CHESTERFIELD, Mo. – As clinical trials for one of the leading COVID-19 vaccine candidates continue in the St. Louis area, a woman who just finished getting her shots has opened up about why she wanted to be part of the trial.
The Clinical Research Professionals (CRP) clinic in Chesterfield is one of the busiest trial sites in America, part of the Pfizer vaccine trial. Katina McAfee told FOX 2 she was tired of the toll COVID-19 had taken on us all, including her family.
She was also tired of wearing a mask.
“Some people take of their shoes off first thing. (For me) it’s like, ‘mask off’,” she said. “I don’t want to get used to this new norm. I like being around people and seeing people smile.”
McAfee, 45, is an assistant store manager for Dierbergs, a wife, mother, and grandmother.

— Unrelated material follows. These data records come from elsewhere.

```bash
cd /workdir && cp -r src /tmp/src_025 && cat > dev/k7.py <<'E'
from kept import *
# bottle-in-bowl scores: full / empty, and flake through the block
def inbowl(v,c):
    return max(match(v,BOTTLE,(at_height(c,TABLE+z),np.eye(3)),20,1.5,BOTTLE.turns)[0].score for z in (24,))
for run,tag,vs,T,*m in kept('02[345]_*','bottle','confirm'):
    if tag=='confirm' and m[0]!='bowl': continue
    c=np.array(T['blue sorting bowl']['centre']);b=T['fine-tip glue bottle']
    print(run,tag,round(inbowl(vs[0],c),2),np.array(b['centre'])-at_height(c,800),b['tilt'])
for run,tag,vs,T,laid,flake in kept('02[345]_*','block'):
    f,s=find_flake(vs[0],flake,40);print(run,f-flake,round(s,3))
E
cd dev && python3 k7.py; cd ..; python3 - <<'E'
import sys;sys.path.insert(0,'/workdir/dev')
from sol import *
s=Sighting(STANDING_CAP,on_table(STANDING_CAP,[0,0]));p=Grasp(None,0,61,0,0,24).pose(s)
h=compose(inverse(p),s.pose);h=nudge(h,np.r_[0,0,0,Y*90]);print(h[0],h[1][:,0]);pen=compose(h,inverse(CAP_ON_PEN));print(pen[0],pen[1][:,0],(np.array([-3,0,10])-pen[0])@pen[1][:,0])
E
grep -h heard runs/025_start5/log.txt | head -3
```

She’s lost three family members to COVID-19, including her grandfather, 93-year-old John McIntire, and uncle, 64-year-old Ray Stewart, both of Detroit.
She’s part of the trial against the wishes of her own daughter and husband. She has both asthma and an auto-immune disease. They worry about the trial making her sick.
For her, there’s another side to the coin.
“I’m like, ‘What if I catch coronavirus?’ It has to end somewhere. I know the powers that be and the smart people are going to come up with a vaccine,” she said. “I’m like, ‘You know what, somebody has to do it. Why not me?’”
She’s part of the second largest trial group in the nation. So far, not one of the close to 650 participants at CRP has dropped from the trial, which is now expanding beyond adults.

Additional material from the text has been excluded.